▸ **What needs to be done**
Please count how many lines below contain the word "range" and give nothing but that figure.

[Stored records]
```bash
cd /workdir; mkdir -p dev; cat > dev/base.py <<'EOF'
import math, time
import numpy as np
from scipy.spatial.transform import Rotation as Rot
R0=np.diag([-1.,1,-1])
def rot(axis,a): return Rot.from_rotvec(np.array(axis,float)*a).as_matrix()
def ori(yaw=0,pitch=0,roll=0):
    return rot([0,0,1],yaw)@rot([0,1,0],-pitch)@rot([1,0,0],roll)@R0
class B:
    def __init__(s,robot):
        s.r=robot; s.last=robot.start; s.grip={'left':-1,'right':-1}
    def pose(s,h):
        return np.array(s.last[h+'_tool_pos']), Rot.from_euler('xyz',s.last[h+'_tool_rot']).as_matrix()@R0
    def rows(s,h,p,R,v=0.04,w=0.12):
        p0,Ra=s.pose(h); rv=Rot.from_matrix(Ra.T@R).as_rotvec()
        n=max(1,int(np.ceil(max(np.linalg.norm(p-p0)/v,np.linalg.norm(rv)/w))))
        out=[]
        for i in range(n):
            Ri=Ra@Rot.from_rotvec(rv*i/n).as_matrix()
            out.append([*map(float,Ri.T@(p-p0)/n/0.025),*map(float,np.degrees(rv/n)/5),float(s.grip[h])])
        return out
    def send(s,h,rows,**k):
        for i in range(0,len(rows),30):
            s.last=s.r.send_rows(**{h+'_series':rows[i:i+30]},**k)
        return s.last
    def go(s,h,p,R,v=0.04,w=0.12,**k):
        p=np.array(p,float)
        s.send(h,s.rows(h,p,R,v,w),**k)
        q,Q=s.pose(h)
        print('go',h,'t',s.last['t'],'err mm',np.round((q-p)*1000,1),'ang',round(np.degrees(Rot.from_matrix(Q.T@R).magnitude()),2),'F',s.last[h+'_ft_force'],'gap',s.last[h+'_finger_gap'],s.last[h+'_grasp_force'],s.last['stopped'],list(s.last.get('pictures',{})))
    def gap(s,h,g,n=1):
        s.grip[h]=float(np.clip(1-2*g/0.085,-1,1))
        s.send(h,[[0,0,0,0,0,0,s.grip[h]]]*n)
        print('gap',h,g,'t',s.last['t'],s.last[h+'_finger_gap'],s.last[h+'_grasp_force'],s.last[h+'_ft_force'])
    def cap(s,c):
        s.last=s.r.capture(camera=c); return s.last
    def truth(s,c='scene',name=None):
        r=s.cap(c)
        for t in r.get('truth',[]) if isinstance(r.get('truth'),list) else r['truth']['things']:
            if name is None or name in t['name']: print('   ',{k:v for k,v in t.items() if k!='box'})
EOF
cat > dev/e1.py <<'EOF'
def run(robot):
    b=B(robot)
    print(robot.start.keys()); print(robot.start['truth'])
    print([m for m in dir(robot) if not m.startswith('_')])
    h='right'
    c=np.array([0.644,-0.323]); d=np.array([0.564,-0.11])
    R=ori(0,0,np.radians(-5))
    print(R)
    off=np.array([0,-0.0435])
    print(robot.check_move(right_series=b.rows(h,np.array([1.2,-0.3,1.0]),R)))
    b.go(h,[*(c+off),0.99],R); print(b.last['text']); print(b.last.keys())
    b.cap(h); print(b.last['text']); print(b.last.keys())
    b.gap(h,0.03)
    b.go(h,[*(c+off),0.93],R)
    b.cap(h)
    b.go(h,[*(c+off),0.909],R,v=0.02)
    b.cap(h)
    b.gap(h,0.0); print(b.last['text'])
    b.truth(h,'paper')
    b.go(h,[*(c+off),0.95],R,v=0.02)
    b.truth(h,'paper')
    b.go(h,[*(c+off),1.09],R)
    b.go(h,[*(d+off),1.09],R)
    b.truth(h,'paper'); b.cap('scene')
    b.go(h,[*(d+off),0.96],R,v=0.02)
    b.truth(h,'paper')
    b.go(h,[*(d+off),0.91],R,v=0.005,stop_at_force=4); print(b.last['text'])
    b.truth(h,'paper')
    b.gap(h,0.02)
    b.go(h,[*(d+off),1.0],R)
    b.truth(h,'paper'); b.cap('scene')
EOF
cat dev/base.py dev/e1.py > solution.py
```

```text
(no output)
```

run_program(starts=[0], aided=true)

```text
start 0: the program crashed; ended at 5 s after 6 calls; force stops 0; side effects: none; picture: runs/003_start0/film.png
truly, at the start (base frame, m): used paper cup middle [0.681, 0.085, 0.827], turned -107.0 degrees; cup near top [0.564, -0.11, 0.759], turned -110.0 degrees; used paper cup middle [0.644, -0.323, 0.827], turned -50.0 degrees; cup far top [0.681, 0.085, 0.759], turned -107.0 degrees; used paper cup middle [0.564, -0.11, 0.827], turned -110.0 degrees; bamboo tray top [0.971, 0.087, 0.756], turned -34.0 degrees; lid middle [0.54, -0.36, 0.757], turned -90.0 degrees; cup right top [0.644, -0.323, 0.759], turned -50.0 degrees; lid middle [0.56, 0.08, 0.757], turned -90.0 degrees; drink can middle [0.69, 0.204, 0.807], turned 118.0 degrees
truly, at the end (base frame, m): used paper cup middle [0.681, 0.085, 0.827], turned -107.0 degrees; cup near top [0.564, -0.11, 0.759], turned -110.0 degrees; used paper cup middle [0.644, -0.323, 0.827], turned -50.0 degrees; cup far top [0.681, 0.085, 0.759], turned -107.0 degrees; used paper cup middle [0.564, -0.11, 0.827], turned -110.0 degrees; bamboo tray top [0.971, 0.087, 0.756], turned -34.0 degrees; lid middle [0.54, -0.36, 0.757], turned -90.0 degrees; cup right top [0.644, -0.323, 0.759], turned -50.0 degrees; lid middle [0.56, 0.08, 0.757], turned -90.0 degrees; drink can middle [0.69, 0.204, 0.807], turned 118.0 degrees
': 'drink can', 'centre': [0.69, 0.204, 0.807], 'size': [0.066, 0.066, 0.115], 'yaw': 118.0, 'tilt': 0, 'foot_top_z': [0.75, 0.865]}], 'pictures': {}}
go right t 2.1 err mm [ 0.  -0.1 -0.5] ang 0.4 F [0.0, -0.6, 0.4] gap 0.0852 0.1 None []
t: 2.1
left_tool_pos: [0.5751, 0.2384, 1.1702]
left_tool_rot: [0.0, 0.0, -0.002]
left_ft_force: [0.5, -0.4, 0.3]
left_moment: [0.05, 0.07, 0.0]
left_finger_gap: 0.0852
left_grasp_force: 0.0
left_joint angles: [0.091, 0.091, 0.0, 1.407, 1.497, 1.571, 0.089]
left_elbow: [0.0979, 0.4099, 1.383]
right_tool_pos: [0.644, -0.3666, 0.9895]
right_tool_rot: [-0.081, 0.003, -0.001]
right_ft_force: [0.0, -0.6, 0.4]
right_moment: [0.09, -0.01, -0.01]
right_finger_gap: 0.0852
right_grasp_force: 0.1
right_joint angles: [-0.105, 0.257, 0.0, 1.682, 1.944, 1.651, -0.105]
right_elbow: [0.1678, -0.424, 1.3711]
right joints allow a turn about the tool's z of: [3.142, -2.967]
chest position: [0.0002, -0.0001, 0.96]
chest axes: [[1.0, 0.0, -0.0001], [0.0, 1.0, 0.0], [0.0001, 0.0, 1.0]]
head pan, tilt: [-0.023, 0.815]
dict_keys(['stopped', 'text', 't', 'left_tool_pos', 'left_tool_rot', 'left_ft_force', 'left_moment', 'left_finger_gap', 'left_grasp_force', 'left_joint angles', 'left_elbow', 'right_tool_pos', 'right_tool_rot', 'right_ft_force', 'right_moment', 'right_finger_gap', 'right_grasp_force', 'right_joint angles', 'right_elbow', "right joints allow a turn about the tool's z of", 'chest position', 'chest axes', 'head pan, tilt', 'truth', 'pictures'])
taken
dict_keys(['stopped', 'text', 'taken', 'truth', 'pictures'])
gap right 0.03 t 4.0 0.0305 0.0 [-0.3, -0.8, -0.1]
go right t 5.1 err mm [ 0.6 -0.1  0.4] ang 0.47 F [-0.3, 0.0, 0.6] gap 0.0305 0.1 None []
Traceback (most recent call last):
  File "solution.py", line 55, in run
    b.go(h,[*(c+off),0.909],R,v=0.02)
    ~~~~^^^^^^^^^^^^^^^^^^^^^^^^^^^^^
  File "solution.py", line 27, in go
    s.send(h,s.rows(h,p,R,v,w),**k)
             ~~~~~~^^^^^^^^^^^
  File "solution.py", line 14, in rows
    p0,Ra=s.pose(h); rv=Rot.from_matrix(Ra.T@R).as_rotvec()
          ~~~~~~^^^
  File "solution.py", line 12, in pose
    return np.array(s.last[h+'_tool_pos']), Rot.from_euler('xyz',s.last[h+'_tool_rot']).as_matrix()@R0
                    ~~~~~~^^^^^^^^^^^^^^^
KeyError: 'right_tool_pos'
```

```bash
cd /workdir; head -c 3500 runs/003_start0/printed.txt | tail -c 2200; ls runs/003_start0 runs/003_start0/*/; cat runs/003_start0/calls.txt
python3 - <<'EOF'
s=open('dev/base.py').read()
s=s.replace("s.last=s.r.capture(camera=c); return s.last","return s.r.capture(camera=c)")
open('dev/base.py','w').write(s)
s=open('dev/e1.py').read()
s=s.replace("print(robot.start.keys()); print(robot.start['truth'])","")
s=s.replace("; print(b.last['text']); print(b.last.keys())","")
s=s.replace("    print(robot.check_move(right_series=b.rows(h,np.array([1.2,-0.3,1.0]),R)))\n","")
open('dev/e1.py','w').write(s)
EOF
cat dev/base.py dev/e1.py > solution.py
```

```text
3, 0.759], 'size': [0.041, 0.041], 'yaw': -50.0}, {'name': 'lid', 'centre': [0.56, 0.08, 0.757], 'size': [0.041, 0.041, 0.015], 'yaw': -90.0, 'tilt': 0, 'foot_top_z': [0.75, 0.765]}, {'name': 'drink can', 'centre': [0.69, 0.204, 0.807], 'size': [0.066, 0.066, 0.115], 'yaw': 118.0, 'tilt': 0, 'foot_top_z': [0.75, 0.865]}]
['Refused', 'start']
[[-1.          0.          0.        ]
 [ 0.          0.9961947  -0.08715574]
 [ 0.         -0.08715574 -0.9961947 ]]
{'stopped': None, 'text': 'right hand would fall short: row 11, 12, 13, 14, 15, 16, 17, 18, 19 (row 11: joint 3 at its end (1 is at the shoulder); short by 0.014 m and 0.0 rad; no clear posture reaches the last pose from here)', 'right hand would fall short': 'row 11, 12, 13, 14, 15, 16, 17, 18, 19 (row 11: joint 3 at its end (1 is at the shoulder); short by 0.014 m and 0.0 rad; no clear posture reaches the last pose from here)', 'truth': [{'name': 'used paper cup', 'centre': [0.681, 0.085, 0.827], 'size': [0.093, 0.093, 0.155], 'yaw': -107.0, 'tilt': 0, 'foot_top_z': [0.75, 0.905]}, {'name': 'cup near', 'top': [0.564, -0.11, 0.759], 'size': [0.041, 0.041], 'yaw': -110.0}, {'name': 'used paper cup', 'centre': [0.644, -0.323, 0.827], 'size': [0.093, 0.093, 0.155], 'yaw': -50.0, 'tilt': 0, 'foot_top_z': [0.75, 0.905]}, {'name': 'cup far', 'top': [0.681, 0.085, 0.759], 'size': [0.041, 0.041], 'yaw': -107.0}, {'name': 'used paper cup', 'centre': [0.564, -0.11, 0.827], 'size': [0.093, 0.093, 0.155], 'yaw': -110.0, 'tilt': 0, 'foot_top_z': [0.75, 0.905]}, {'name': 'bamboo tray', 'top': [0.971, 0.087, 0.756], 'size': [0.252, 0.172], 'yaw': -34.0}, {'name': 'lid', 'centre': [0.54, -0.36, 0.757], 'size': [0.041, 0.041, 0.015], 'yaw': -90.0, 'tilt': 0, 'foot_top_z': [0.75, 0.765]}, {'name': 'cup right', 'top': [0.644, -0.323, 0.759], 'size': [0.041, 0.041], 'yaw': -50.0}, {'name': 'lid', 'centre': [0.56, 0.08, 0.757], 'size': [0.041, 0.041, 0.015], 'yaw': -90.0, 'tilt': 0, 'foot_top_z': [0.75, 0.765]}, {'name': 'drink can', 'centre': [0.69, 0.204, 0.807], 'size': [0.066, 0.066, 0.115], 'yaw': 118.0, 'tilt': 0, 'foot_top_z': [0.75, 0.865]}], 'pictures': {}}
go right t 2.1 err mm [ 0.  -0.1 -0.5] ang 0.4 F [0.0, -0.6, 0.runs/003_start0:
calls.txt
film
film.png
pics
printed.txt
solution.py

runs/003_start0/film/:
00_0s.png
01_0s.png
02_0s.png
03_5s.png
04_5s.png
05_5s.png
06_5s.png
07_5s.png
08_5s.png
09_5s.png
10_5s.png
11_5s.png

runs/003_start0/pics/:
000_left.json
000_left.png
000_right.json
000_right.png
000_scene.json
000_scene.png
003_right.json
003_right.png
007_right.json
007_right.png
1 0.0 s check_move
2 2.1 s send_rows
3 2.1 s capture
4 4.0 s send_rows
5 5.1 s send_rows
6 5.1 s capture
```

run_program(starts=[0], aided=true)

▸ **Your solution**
2